Importantly, as a progestin-containing device with systemic effects, consider the impact it may have on mood, especially in women with a history of depression or anxiety.

Menopausal hormone therapy

MHT can be used to manage heavy bleeding in women aged 45 to 55 in whom pathologies have been excluded and who don’t want a Mirena or the low-dose OCP, Dr Whitburn says.

“Sometimes people feel that you can’t use menopausal hormone therapy until people are post-menopausal or not having periods, but actually you can use it at this time. It can be a good way to manage bleeding and other menopausal symptoms,” she says.

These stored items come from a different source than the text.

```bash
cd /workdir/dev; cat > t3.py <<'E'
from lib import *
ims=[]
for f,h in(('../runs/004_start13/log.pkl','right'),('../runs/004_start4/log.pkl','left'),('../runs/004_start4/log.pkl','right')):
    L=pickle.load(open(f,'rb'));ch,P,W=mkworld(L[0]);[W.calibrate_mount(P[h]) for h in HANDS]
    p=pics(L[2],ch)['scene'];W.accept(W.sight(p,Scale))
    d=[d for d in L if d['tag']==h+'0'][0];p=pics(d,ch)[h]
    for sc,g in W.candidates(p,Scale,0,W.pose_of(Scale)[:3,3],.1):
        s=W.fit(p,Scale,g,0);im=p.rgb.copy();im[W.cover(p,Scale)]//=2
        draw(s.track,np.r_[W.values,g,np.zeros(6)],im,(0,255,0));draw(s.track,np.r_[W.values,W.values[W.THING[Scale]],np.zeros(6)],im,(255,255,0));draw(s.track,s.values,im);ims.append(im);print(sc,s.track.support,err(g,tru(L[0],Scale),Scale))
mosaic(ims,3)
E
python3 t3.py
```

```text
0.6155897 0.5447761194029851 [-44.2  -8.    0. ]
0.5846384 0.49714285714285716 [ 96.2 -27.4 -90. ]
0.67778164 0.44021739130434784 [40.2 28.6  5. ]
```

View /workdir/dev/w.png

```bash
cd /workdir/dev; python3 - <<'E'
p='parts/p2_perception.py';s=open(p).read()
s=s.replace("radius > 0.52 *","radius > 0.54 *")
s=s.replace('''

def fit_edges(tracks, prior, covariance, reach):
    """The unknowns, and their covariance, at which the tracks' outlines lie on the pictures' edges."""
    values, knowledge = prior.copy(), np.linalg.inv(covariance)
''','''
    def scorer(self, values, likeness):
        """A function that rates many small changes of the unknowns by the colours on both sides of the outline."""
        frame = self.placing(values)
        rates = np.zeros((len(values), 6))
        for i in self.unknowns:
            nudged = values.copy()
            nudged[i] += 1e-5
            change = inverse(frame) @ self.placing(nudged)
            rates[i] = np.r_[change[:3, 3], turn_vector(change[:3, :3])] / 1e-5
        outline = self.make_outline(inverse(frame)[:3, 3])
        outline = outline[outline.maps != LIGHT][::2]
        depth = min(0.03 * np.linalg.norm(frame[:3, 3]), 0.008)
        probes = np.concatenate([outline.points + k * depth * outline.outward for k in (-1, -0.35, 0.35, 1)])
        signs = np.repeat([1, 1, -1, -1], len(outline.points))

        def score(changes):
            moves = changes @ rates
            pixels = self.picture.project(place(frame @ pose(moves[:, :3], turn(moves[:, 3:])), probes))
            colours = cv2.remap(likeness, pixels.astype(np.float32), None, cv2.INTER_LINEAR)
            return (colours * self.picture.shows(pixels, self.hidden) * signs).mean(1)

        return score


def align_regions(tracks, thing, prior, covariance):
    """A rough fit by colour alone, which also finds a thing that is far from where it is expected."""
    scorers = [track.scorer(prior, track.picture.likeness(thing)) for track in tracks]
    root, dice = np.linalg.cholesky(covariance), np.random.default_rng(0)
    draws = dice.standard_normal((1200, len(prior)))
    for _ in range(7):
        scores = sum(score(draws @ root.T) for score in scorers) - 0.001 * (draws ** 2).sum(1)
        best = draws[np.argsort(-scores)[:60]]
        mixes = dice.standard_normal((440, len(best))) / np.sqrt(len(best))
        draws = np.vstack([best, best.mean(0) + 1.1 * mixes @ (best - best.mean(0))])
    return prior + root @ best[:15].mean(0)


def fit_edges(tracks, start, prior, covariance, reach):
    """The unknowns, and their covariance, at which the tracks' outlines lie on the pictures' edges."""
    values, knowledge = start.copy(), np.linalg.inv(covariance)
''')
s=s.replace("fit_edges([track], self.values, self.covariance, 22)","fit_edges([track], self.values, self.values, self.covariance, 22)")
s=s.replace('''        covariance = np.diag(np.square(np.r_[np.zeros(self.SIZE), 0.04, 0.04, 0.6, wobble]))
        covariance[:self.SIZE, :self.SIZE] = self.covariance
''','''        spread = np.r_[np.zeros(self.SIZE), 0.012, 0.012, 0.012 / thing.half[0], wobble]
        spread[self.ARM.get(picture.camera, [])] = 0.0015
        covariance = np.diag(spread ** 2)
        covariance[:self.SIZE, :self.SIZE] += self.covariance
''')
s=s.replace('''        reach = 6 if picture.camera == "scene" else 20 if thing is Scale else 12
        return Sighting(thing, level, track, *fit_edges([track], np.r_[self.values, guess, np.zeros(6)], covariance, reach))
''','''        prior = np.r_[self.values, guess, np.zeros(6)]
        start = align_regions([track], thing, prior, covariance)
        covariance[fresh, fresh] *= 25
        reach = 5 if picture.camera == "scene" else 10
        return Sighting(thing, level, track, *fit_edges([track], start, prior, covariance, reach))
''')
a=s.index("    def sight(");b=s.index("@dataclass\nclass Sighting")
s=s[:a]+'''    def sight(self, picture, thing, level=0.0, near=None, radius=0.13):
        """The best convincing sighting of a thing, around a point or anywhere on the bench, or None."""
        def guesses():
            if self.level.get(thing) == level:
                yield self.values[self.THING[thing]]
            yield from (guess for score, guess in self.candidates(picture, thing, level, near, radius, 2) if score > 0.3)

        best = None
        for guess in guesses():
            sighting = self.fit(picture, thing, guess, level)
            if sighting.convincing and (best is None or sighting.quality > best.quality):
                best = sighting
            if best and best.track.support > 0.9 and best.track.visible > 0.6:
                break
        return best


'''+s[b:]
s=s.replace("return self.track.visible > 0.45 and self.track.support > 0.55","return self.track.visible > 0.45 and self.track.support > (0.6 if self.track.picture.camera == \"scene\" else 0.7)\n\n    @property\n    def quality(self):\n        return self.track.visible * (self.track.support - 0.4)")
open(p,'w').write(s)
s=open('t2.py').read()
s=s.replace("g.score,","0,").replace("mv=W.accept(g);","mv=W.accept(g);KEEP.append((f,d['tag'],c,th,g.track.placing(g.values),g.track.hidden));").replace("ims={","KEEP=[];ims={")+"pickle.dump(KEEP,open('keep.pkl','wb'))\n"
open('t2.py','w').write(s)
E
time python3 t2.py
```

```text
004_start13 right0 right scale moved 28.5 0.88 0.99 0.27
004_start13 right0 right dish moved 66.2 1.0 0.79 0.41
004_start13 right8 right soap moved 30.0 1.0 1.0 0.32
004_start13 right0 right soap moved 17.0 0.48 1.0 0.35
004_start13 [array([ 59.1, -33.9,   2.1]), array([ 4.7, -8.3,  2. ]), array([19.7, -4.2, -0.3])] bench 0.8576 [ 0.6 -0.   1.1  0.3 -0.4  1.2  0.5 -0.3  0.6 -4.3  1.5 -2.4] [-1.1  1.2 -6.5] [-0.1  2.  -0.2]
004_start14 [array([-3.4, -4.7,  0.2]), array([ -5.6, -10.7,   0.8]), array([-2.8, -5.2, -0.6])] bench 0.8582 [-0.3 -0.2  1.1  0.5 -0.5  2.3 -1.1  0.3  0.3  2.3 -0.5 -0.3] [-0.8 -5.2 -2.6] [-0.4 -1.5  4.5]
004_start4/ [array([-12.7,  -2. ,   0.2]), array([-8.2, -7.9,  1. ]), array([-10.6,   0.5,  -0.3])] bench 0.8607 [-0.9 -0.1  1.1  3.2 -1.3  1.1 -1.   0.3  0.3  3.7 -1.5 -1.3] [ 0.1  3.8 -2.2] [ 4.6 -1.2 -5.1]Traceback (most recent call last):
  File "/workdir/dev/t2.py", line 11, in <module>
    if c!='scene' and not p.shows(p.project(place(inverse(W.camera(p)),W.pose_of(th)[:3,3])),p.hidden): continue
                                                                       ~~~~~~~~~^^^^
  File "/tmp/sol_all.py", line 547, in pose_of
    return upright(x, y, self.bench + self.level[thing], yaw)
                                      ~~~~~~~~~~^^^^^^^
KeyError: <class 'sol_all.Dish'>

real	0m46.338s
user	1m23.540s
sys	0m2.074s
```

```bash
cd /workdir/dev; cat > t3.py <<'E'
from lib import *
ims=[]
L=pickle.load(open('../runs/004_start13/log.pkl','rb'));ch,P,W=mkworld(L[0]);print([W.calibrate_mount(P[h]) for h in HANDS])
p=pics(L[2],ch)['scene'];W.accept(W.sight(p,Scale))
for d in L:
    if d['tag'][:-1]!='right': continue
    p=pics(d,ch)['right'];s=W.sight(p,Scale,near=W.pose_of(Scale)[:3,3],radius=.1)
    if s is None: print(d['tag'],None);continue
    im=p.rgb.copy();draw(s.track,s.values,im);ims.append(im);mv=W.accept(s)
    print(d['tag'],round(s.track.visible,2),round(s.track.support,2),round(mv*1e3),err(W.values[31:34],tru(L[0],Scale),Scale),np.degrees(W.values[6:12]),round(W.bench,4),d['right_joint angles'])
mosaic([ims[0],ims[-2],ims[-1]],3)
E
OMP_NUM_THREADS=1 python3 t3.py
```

Dr Foran cautions, however, that MHT sometimes has the opposite effect in perimenopause.

“The trouble is it doesn’t always suspend that natural cycle,” she explains. “So during the months when hormone levels are high, you can actually make symptoms worse.”

Endometrial ablation

This achieves similar results to a Mirena, and some women prefer it to having a device within their uterus, Dr Eden says.

Women usually have some bloody discharge for about four weeks after the procedure, he says, “but after that, periods are reduced by about 90%. And that typically lasts about four or five years.”

When to refer

The Australian Commission on Safety and Quality in Health Care’s 2024 Heavy Menstrual Bleeding Clinical Care Standard recommends early referral to an appropriate specialist under the following circumstances.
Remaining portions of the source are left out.